There’s no great mystery surrounding the purpose of the Consumer Financial Protection Bureau. The goal of the agency is spelled out in its name: it’s a bureau that exists to protects the financial interests of consumers.
At least, it did. For now, Donald Trump has put Office of Management and Budget Director Mick Mulvaney in charge of the CFPB — despite (or perhaps because of) Mulvaney’s stated belief that the agency shouldn’t exist. As expected, the far-right Republican wasted little time in overhauling the CFPB’s mission statement to make it more bank-friendly.
Yesterday, as the New York Times reported, Mulvaney sent a letter to the agency’s employees, outlining a new vision that downplays the importance of consumers’ interests.

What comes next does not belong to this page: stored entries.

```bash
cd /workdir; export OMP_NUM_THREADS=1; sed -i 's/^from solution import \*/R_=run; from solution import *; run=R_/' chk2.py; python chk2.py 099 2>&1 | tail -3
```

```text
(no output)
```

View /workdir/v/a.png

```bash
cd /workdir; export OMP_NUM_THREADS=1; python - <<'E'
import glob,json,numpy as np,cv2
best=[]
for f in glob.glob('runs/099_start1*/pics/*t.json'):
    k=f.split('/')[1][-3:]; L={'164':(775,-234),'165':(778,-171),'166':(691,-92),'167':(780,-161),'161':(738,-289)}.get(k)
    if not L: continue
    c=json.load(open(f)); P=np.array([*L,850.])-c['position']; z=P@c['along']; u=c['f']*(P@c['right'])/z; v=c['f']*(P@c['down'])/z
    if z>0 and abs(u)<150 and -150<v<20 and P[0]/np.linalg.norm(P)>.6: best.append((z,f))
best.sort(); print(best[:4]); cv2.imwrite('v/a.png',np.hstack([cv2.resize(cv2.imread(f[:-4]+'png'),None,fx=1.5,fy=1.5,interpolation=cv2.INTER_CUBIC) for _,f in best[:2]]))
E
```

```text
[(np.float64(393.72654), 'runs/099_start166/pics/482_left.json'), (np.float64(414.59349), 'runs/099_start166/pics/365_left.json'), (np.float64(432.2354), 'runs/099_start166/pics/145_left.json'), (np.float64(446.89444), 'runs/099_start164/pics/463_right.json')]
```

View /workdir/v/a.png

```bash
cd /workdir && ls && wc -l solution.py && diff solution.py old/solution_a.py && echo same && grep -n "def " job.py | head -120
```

Mr. Mulvaney made clear that under his direction, the consumer bureau would be more reluctant to target companies without overwhelming evidence of wrongdoing and suggested that the effect on a business should be weighed more heavily when considering cracking down on potential consumer abuses. […]
Mr. Mulvaney also said that the bureau would introduce more quantitative rigor in determining which companies to target for enforcement, a move sure to be welcomed by banks and financial trade groups that have complained about the agency’s enforcement approach.
“We are government employees,” Mulvaney wrote. “We don’t just work for the government, we work for the people. And that means everyone: those who use credit cards, and those who provide those cards; those who take loans, and those who make them; those who buy cars, and those who sell them. All of those people are part of what makes this country great.”